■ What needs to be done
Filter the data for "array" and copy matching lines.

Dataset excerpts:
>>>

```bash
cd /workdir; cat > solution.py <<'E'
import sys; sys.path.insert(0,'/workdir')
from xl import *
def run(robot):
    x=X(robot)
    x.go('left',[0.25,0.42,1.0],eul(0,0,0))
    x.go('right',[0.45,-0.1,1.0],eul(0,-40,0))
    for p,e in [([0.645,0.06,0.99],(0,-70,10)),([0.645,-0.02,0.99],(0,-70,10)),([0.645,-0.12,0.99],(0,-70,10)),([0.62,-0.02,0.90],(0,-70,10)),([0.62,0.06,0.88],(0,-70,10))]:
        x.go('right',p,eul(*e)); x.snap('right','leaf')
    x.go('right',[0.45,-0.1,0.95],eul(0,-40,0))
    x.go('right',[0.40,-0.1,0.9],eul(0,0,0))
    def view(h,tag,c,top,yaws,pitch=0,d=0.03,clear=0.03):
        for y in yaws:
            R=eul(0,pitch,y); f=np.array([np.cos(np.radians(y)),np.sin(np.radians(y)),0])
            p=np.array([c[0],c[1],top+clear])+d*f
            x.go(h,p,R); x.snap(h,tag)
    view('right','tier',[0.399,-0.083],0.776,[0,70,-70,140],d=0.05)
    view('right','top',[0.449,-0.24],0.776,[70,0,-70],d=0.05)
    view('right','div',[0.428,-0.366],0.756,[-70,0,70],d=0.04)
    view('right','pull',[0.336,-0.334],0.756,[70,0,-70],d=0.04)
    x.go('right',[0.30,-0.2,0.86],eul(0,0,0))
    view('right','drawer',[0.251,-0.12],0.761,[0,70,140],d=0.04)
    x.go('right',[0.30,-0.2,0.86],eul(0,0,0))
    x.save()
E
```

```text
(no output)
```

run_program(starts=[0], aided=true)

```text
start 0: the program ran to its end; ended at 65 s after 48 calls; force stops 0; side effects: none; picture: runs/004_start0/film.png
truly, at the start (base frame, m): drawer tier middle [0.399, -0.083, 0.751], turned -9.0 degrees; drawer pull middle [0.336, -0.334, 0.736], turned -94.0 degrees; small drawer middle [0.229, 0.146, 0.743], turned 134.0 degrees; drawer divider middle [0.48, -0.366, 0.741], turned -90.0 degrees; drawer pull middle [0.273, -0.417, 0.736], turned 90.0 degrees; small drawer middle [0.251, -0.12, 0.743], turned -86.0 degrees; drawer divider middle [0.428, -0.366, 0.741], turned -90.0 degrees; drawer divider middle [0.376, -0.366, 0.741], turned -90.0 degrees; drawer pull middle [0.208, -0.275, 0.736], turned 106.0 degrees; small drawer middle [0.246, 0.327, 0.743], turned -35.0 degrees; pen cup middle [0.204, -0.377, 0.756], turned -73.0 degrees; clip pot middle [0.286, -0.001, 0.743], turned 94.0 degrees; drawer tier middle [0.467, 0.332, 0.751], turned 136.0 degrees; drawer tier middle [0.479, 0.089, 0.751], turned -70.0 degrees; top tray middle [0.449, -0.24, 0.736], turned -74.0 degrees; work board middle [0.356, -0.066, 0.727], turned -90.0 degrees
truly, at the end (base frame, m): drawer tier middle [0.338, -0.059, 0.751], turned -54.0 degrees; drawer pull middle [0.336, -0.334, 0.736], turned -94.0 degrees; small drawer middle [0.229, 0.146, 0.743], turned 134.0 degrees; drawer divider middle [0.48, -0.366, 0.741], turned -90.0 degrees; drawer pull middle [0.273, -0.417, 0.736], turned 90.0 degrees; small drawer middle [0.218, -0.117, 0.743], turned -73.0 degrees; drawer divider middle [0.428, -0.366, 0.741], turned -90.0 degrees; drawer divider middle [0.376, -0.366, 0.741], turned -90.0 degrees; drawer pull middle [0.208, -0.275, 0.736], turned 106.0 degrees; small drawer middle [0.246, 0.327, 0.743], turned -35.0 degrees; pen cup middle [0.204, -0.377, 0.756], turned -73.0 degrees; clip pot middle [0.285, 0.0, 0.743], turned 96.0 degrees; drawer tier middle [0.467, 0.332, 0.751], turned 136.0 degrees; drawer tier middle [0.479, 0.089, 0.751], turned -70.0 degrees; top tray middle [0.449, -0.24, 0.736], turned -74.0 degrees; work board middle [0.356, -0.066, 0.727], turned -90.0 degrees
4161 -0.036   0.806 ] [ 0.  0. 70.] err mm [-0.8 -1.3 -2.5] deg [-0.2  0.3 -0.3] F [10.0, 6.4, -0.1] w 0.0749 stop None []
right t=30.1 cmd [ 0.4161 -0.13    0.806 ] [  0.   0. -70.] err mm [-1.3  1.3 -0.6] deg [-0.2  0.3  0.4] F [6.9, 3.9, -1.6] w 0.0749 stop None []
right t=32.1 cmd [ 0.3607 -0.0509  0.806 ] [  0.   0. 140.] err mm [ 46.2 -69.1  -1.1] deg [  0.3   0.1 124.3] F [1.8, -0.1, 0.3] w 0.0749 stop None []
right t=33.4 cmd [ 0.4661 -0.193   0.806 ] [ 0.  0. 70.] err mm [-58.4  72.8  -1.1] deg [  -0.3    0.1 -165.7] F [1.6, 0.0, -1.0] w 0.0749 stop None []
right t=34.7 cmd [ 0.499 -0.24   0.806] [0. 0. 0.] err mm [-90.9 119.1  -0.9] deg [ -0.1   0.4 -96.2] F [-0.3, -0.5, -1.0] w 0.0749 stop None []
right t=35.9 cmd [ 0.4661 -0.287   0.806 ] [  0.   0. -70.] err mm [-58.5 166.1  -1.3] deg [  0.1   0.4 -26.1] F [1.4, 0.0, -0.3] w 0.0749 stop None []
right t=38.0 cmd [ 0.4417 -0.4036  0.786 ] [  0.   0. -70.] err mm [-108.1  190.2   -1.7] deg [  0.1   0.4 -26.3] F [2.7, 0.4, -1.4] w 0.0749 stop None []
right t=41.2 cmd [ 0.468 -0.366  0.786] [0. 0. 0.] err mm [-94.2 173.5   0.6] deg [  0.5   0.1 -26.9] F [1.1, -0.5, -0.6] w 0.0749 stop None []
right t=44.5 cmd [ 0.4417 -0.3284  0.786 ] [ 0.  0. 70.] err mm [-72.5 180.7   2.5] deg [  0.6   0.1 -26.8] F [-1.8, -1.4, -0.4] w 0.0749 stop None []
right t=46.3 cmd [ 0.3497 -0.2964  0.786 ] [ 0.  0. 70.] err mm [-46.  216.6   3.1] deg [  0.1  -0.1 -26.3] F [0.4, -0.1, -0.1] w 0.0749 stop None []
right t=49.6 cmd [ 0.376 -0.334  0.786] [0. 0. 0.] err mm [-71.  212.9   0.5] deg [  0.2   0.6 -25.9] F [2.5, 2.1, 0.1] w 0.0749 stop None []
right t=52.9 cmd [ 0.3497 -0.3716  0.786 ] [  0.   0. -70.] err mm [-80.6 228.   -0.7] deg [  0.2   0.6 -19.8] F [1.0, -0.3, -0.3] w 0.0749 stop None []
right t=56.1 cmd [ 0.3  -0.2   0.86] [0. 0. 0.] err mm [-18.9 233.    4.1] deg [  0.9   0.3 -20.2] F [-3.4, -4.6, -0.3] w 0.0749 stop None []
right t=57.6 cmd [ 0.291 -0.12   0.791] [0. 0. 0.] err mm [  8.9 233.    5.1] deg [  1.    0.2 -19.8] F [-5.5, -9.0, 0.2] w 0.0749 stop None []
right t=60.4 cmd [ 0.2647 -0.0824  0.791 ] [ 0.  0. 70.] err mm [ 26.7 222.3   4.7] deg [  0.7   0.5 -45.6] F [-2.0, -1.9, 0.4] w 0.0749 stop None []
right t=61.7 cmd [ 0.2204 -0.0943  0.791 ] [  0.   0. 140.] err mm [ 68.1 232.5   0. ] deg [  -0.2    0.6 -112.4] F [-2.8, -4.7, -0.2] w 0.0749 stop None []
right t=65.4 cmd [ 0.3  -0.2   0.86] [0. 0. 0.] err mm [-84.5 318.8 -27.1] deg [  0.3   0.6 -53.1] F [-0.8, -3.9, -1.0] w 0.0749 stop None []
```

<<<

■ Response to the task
            R=eul(0,pitch,y); f=np.array([np.cos(np.radians(y)),np.sin(np.radians(y)),0])
            p=np.array([c[0],c[1],top+clear])+d*f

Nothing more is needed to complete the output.